Galileo Church

We seek and shelter spiritual refugees, rally health for all who come, and fortify every tender soul with the strength to follow Jesus into a life of world-changing service.

OUR MISSIONAL PRIORITIES:

1. We do justice for LGBTQ+ people, and support the people who love them.

2. We do kindness around mental illness and mental health and celebrate neurodiversity.

3. We do beauty for our God-Who-Is-Beautiful.

4. We do real relationship, no bullshit, ever.

5. We do whatever it takes to share this good news with the world God still loves.

Trying to find us IRL?
Mail here: P.O. Box 668, Kennedale, TX 76060
Worship here: 5 pm CT Sundays; 5860 I-20 service road, Fort Worth 76119

Trying to find our Sunday worship livestream?
galileochurch.org/livestream

NSFC: Spirituality, Sex, and Longing in the Song of Songs

May 31, 2026 - July 5, 2026

The liturgical season of “Ordinary Time” or “Sundays After Pentecost” is long – summertime and most of the fall (up to Advent). So we’ll have several short series this season.

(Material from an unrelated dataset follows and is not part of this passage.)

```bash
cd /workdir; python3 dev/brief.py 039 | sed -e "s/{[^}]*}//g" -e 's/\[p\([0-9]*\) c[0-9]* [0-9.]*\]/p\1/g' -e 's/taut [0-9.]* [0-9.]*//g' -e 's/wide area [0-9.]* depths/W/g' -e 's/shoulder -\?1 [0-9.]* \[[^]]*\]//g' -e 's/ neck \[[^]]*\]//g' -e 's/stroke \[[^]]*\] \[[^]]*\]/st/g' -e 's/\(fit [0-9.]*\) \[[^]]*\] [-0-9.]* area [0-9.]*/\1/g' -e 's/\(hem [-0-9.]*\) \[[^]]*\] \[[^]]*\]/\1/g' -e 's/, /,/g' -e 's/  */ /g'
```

First up: let’s read the entirety of the Song of Songs. This epic poem is categorized as “wisdom literature” in the Hebrew Bible, which gives us pause because it is one of two biblical books that never mentions God. (The other is Esther.) And the Song of Songs is very, very, very sensual- unto-sexual. Why is this erotic poem included in the canon? And why, especially through the Middle Ages, has it inspired the church’s most prominent theologians to return to it for theological wisdom again and again?

We’ll use a traditional outline to divide the book into 5 readings. Each of the first 4 readings ends with a short address to the “daughters of Jerusalem,” perhaps written by an editor to form the “stitching” that weaves separate love songs together in this compilation into one piece.

Each of these weeks is titled “[Blank] is Sexy.” Sexy is not a useful category for everyone if it refers to actual sex – but it is a useful adjective in this context for what is good, true, beautiful, right, and necessary.


NSFC: Spirituality, Sex, and Longing in the Song of Songs 1/6
Rev. Dr. Katie Hays

Your Body is Sexy. We can’t get around it in the SoS – bodies are beautiful, especially in the eyes of someone who knows and loves your body. And sex, too, as something (most of) our bodies want, is sexy and good and blessed and biblical.